PPACA Brief Summary
The health reform law known as Obamacare was signed as the Patient Protection and Affordable Care Act of 2010. On March 23 of that year, new rules were introduced both immediately and gradually over the next decade.
A controversial law, often viewed as a Democratic decision and President Barack Obama’s signature legislative accomplishment, reforming the American healthcare system was in the works as a bipartisan effort even before Obama was elected president.
During the course of the PPACA’s implementation, the term “Obamacare” was coined by opponents of the law. The administration then decided to embrace the name, and use it in a positive light for it’s own support.

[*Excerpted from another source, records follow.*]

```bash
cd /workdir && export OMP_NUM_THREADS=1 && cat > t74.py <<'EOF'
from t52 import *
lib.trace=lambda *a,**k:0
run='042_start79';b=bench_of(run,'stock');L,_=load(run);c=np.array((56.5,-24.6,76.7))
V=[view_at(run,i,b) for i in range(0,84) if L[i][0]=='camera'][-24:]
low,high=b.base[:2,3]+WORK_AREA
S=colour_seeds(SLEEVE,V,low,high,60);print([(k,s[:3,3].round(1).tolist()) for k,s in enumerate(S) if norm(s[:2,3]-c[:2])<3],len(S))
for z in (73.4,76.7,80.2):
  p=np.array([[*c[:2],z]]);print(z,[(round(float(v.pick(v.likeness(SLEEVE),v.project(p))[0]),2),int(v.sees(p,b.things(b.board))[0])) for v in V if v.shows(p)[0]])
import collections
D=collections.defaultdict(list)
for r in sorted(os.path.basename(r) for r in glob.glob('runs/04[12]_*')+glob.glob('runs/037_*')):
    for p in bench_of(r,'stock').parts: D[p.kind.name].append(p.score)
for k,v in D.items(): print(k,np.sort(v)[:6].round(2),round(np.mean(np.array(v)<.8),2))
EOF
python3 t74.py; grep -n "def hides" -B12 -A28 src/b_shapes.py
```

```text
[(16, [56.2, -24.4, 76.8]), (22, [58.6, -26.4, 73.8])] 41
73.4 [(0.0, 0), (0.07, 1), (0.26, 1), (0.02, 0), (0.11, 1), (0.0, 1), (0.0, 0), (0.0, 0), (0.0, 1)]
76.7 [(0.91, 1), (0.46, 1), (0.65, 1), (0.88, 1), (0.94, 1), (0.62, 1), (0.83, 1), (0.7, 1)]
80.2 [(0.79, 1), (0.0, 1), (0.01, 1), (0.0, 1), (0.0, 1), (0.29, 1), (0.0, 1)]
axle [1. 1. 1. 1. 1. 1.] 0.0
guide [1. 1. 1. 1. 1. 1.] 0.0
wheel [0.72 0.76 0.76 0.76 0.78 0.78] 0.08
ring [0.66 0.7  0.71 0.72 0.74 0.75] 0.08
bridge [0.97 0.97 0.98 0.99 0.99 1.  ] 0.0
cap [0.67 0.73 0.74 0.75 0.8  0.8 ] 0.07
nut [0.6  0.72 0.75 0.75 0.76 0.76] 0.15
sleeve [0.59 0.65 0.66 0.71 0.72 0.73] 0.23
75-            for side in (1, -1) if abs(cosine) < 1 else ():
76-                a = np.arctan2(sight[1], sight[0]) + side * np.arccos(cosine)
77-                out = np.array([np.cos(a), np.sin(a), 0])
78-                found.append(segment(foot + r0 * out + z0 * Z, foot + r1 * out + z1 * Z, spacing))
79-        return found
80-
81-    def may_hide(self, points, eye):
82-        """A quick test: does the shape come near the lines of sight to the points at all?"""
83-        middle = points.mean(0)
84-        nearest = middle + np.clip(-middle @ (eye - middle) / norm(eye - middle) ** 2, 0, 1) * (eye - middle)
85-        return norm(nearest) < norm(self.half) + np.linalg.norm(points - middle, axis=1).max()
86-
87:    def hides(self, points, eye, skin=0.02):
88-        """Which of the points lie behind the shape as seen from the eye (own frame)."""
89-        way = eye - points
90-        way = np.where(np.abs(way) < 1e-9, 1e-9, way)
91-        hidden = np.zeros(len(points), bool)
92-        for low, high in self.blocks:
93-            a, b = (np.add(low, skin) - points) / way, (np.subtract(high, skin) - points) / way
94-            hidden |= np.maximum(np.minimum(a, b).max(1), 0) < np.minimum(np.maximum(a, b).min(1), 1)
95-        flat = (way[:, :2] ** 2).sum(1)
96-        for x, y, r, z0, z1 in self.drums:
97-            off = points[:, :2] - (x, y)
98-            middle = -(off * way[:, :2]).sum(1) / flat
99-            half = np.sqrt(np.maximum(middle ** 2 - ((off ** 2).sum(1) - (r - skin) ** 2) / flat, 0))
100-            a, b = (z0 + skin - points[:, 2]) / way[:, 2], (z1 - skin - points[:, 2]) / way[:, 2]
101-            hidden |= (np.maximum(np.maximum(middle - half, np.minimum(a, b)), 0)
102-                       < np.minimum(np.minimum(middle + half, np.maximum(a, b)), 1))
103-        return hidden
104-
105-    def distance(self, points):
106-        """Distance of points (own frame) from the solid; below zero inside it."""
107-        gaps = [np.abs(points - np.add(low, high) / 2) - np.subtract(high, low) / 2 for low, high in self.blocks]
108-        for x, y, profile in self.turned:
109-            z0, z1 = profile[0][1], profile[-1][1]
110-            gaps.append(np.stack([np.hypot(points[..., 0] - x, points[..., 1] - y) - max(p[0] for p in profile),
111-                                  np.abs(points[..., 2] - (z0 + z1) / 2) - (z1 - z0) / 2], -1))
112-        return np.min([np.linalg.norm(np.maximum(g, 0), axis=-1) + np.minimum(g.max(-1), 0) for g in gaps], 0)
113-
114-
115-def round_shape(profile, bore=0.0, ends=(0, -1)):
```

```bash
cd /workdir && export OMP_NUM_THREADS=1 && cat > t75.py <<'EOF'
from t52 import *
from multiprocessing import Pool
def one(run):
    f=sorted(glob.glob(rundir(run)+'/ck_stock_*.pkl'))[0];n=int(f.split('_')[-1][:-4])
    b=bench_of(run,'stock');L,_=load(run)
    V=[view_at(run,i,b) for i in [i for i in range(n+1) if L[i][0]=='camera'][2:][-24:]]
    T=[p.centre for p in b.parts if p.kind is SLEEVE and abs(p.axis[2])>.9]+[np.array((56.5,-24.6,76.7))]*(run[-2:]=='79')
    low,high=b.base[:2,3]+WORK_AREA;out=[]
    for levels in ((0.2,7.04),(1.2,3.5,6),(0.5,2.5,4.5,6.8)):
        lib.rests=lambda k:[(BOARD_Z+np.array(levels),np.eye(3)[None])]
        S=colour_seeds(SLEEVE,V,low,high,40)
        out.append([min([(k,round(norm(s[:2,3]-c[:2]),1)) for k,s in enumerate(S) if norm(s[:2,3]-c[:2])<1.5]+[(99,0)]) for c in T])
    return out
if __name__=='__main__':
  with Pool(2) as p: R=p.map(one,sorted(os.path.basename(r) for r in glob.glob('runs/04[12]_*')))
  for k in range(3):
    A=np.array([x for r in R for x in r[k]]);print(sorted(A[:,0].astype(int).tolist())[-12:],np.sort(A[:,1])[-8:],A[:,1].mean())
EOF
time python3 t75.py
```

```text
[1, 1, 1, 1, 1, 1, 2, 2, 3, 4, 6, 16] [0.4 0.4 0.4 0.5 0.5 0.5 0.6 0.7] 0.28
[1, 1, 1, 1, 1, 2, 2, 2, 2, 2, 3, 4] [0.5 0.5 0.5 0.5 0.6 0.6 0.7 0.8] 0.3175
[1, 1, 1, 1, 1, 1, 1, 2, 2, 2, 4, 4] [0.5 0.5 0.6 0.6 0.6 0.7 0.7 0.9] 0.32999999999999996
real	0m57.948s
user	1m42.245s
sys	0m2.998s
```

By imposing new taxes and requirements on nearly every American, and by highlighting the divide between political parties, the Affordable Care Act quickly grew to historical proportions. Everyone is required to get insured, insurers can’t deny anyone coverage, and lower-income households can get help paying for policies.
What the ACA Means for You
The healthcare law attempts to make it easier for people to get insured if they don’t have coverage through an employer or government-sponsored health plan. Where the private individual insurance market may have been too costly before, the ACA created a discounted option through the health insurance marketplaces.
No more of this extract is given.